The Ceres Imaging minimum viable product was now an imaging system on a crop-dusting plane generating data for high value Tree Crops. Their proprietary value proposition wasn’t the plane or camera, but the specialized algorithms to accurately monitor water and fertilizer. Brilliant.
I asked Ashwin how they figured all this out. His reply, “You taught us that there were no facts inside our building. So we’ve learned to live with our customers. We’re now piloting our application with Tree Farmers in California and working with crop specialists at U.C. Davis. We think we have a real business.”
Comments
I like where Mr. Lefebvre is going with the idea but then there should also be automated communication to the irrigation system - as the RMax-like helicopter could not take care of irrigation. So for me, it looks more reasonable to make a cheap small drone, that makes a weekly routine check, brings down the data, which is then automatically processed and the results displayed for the farmer to "press puttons" for irrigation or pesticides etc...
Seems to me that to gather the same quality of data, flying at higher altitude and higher speeds which would be required to be able to gather data on the entire area in a single pass, you would need a much more expensive, higher resolution camera system? So maybe not save so much money?
And while this approach may work in the short term, it certainly isn't the be-all end-all of this technology. I think the killer app would be a large robot helicopter (like the RMax) which you push the go-button, and it will head out and completely autonomously look for areas that need treatment, and treat them. All in one-go. Completely automatically, with all processing being done internally. A true worker-drone.
John S, presumably a crop duster providing these services could make some passes over the field for data collection before doing whatever else they were going to do.
The point of the article is that you can start your business better if you can reduce your costs and cross the chasm between spending money and making money. It's not saying that drones don't have an application. It's about in search of that first customer and push towards a profitable business, they avoided extra R&D costs to prove the business and test the solution.
Another thing I find weird about this article is simply the practical aspect: crop dusters fly very low and relatively fast, doing sharp pull ups and dime turns at the end of each beat. By contrast, we want to fly our drones comparatively slowly at around 100m and have them on self-levelling gimbals. The images coming back from a crop duster would presumably be heavily blurred and unusable. Or am I missing something?
In some near future the actual crop dusting will also be done by UAV's. Japan has been doing this for close to 15 years now (Yamaha RMAX).
Maybe this is valid for certain farms/crop types, but I live in a grape-growing region and I've never once seen a crop duster working the vineyards. They do crop dust, but its done by ground-based vehicles.
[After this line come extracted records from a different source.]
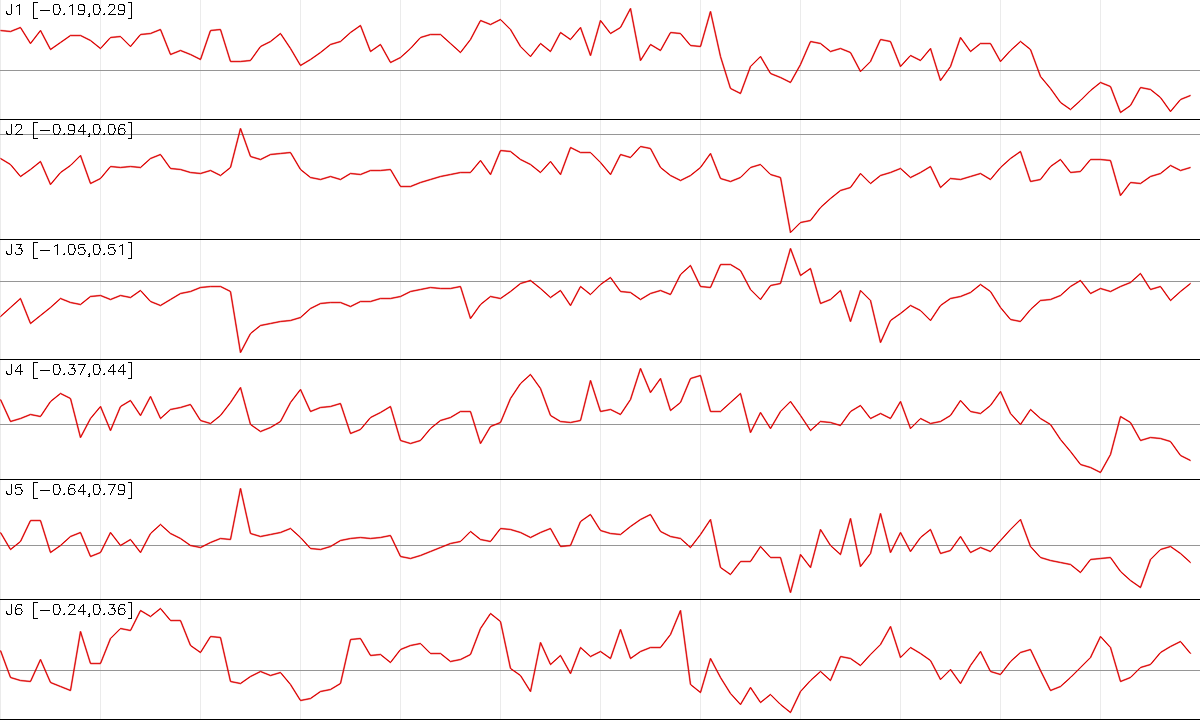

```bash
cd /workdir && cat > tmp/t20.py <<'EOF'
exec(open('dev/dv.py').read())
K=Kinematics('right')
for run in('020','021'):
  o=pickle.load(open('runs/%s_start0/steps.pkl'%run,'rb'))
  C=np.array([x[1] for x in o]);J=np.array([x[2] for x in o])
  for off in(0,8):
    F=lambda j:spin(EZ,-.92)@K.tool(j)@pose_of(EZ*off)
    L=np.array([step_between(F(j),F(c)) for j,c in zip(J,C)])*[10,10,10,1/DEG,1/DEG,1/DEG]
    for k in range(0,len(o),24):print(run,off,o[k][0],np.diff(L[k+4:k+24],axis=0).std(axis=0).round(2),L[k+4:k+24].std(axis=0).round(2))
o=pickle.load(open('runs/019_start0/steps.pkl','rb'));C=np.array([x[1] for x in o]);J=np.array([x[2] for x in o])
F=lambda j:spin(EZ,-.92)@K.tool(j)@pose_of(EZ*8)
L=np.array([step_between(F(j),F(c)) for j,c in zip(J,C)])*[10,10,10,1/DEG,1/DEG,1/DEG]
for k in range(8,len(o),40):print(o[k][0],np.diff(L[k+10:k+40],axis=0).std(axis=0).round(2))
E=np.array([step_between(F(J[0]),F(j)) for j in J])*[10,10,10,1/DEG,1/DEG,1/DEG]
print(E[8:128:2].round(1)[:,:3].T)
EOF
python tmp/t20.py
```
These wine farmers need the imaging done by drones, and that's what we're giving them.
I have the Lean Startup book, I need to read it... :)
We use manned aircraft to lift our tracking repeaters all the time if we know they are flying off in a direction of interest. I would like to have a couple of trucks have antennas on top and do some collecting whilst travelling. Not so much of a problem but in the future storing and displaying all the different types of data in an easy to understand way is going to be far more important than how the data is acquired. To me as I have said before, low cost flight is sorted now its stupidly simple to set things up compared to a few years ago, data crunching is the less sexy important step.